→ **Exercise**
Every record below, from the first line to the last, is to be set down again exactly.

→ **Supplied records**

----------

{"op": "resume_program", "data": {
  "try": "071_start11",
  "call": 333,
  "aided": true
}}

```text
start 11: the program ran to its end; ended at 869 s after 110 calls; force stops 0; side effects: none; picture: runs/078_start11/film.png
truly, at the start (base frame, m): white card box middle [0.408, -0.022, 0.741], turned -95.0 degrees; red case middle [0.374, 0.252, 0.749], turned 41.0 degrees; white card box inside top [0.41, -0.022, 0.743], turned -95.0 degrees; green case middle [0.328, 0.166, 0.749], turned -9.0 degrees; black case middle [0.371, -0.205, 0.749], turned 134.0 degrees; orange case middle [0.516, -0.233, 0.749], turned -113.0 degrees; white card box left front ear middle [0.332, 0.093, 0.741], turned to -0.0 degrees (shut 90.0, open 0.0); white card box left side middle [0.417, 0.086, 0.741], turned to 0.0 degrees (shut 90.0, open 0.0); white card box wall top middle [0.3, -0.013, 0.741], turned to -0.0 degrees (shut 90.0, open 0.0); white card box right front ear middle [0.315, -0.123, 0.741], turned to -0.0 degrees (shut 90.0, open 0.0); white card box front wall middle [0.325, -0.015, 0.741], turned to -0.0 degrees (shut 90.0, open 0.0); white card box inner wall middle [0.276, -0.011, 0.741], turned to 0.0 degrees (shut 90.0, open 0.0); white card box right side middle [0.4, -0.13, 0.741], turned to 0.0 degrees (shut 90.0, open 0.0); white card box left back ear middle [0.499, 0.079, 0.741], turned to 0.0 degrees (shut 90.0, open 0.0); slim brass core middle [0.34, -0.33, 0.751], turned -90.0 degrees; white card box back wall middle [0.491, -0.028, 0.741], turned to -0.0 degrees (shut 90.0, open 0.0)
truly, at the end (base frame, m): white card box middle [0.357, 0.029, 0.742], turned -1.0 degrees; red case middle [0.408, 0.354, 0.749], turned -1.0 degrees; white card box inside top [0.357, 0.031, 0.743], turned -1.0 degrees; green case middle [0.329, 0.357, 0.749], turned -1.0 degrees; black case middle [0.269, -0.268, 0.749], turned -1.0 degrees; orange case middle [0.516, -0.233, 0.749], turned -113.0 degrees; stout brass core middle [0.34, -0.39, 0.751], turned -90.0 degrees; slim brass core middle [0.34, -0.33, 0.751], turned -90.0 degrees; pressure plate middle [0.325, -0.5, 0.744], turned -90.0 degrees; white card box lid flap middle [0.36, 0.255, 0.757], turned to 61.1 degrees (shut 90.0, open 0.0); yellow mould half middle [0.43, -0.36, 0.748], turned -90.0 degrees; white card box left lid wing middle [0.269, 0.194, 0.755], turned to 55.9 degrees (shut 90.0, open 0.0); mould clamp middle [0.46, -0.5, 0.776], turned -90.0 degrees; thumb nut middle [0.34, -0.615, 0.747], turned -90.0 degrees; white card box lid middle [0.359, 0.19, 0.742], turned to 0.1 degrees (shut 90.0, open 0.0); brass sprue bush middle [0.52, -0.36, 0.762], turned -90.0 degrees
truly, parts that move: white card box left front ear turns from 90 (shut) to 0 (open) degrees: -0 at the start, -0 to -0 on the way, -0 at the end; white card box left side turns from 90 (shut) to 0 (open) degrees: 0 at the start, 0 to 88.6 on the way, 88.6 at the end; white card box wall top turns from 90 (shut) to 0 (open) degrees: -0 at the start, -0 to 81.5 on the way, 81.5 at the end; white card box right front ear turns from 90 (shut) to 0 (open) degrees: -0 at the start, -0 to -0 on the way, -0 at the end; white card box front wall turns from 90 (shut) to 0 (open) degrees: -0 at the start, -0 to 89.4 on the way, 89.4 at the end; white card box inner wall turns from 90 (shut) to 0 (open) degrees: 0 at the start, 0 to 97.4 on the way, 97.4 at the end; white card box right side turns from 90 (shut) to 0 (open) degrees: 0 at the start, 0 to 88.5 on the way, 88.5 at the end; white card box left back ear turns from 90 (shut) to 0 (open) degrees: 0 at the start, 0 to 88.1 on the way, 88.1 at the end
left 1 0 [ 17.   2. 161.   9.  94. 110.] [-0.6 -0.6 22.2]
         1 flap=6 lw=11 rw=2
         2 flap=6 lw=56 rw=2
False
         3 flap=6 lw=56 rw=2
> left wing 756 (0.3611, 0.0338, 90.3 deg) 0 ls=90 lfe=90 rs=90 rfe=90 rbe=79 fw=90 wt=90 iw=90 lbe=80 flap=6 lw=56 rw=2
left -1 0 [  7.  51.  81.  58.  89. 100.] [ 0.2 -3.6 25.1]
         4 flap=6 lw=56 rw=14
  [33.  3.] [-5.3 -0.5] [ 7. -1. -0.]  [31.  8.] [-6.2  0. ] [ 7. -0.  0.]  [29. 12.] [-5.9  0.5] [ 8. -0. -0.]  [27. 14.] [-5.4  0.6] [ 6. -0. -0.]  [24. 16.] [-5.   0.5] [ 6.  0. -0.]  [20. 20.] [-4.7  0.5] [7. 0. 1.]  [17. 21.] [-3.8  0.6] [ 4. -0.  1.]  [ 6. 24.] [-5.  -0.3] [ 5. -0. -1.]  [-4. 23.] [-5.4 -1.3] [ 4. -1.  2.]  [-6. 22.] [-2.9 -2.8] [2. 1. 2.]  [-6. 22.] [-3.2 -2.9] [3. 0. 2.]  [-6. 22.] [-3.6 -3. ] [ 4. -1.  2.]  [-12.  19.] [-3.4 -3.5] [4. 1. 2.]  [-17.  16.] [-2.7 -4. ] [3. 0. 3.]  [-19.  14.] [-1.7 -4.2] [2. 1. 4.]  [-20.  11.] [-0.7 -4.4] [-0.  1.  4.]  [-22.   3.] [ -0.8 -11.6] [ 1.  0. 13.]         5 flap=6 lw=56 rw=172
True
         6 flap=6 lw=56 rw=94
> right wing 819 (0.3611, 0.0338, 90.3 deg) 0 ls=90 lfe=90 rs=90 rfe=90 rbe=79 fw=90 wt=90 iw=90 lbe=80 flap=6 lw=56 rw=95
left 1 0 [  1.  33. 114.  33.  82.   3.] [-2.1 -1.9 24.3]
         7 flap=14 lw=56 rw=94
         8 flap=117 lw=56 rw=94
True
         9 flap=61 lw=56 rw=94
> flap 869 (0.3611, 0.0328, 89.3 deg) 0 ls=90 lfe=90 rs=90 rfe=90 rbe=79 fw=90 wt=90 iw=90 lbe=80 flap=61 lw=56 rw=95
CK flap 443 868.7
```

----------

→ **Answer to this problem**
{"op": "resume_program", "data": {
  "try": "071_start11",
  "call": 333,
  "aided": true
}}

```text
start 11: the program ran to its end; ended at 869 s after 110 calls; force stops 0; side effects: none; picture: runs/078_start11/film.png
truly, at the start (base frame, m): white card box middle [0.408, -0.022, 0.741], turned -95.0 degrees; red case middle [0.374, 0.252, 0.749], turned 41.0 degrees; white card box inside top [0.41, -0.022, 0.743], turned -95.0 degrees; green case middle [0.328, 0.166, 0.749], turned -9.0 degrees; black case middle [0.371, -0.205, 0.749], turned 134.0 degrees; orange case middle [0.516, -0.233, 0.749], turned -113.0 degrees; white card box left front ear middle [0.332, 0.093, 0.741], turned to -0.0 degrees (shut 90.0, open 0.0); white card box left side middle [0.417, 0.086, 0.741], turned to 0.0 degrees (shut 90.0, open 0.0); white card box wall top middle [0.3, -0.013, 0.741], turned to -0.0 degrees (shut 90.0, open 0.0); white card box right front ear middle [0.315, -0.123, 0.741], turned to -0.0 degrees (shut 90.0, open 0.0); white card box front wall middle [0.325, -0.015, 0.741], turned to -0.0 degrees (shut 90.0, open 0.0); white card box inner wall middle [0.276, -0.011, 0.741], turned to 0.0 degrees (shut 90.0, open 0.0); white card box right side middle [0.4, -0.13, 0.741], turned to 0.0 degrees (shut 90.0, open 0.0); white card box left back ear middle [0.499, 0.079, 0.741], turned to 0.0 degrees (shut 90.0, open 0.0); slim brass core middle [0.34, -0.33, 0.751], turned -90.0 degrees; white card box back wall middle [0.491, -0.028, 0.741], turned to -0.0 degrees (shut 90.0, open 0.0)
truly, at the end (base frame, m): white card box middle [0.357, 0.029, 0.742], turned -1.0 degrees; red case middle [0.408, 0.354, 0.749], turned -1.0 degrees; white card box inside top [0.357, 0.031, 0.743], turned -1.0 degrees; green case middle [0.329, 0.357, 0.749], turned -1.0 degrees; black case middle [0.269, -0.268, 0.749], turned -1.0 degrees; orange case middle [0.516, -0.233, 0.749], turned -113.0 degrees; stout brass core middle [0.34, -0.39, 0.751], turned -90.0 degrees; slim brass core middle [0.34, -0.33, 0.751], turned -90.0 degrees; pressure plate middle [0.325, -0.5, 0.744], turned -90.0 degrees; white card box lid flap middle [0.36, 0.255, 0.757], turned to 61.1 degrees (shut 90.0, open 0.0); yellow mould half middle [0.43, -0.36, 0.748], turned -90.0 degrees; white card box left lid wing middle [0.269, 0.194, 0.755], turned to 55.9 degrees (shut 90.0, open 0.0); mould clamp middle [0.46, -0.5, 0.776], turned -90.0 degrees; thumb nut middle [0.34, -0.615, 0.747], turned -90.0 degrees; white card box lid middle [0.359, 0.19, 0.742], turned to 0.1 degrees (shut 90.0, open 0.0); brass sprue bush middle [0.52, -0.36, 0.762], turned -90.0 degrees
truly, parts that move: white card box left front ear turns from 90 (shut) to 0 (open) degrees: -0 at the start, -0 to -0 on the way, -0 at the end; white card box left side turns from 90 (shut) to 0 (open) degrees: 0 at the start, 0 to 88.6 on the way, 88.6 at the end; white card box wall top turns from 90 (shut) to 0 (open) degrees: -0 at the start, -0 to 81.5 on the way, 81.5 at the end; white card box right front ear turns from 90 (shut) to 0 (open) degrees: -0 at the start, -0 to -0 on the way, -0 at the end; white card box front wall turns from 90 (shut) to 0 (open) degrees: -0 at the start, -0 to 89.4 on the way, 89.4 at the end; white card box inner wall turns from 90 (shut) to 0 (open) degrees: 0 at the start, 0 to 97.4 on the way, 97.4 at the end; white card box right side turns from 90 (shut) to 0 (open) degrees: 0 at the start, 0 to 88.5 on the way, 88.5 at the end; white card box left back ear turns from 90 (shut) to 0 (open) degrees: 0 at the start, 0 to 88.1 on the way, 88.1 at the end
left 1 0 [ 17.   2. 161.   9.  94. 110.] [-0.6 -0.6 22.2]
         1 flap=6 lw=11 rw=2
         2 flap=6 lw=56 rw=2
False
         3 flap=6 lw=56 rw=2
> left wing 756 (0.3611, 0.0338, 90.3 deg) 0 ls=90 lfe=90 rs=90 rfe=90 rbe=79 fw=90 wt=90 iw=90 lbe=80 flap=6 lw=56 rw=2
left -1 0 [  7.  51.  81.  58.  89. 100.] [ 0.2 -3.6 25.1]
         4 flap=6 lw=56 rw=14
  [33.  3.] [-5.3 -0.5] [ 7. -1. -0.]  [31.  8.] [-6.2  0. ] [ 7. -0.  0.]  [29. 12.] [-5.9  0.5] [ 8. -0. -0.]  [27. 14.] [-5.4  0.6] [ 6. -0. -0.]  [24. 16.] [-5.   0.5] [ 6.  0. -0.]  [20. 20.] [-4.7  0.5] [7. 0. 1.]  [17. 21.] [-3.8  0.6] [ 4. -0.  1.]  [ 6. 24.] [-5.  -0.3] [ 5. -0. -1.]  [-4. 23.] [-5.4 -1.3] [ 4. -1.  2.]  [-6. 22.] [-2.9 -2.8] [2. 1. 2.]  [-6. 22.] [-3.2 -2.9] [3. 0. 2.]  [-6. 22.] [-3.6 -3. ] [ 4. -1.  2.]  [-12.  19.] [-3.4 -3.5] [4. 1. 2.]  [-17.  16.] [-2.7 -4. ] [3. 0. 3.]  [-19.  14.] [-1.7 -4.2] [2. 1. 4.]  [-20.  11.] [-0.7 -4.4] [-0.  1.  4.]  [-22.   3.] [ -0.8 -11.6] [ 1.  0. 13.]         5 flap=6 lw=56 rw=172
True
         6 flap=6 lw=56 rw=94
> right wing 819 (0.3611, 0.0338, 90.3 deg) 0 ls=90 lfe=90 rs=90 rfe=90 rbe=79 fw=90 wt=90 iw=90 lbe=80 flap=6 lw=56 rw=95
left 1 0 [  1.  33. 114.  33.  82.   3.] [-2.1 -1.9 24.3]
         7 flap=14 lw=56 rw=94
         8 flap=117 lw=56 rw=94
True
         9 flap=61 lw=56 rw=94
> flap 869 (0.3611, 0.0328, 89.3 deg) 0 ls=90 lfe=90 rs=90 rfe=90 rbe=79 fw=90 wt=90 iw=90 lbe=80 flap=61 lw=56 rw=95
CK flap 443 868.7
```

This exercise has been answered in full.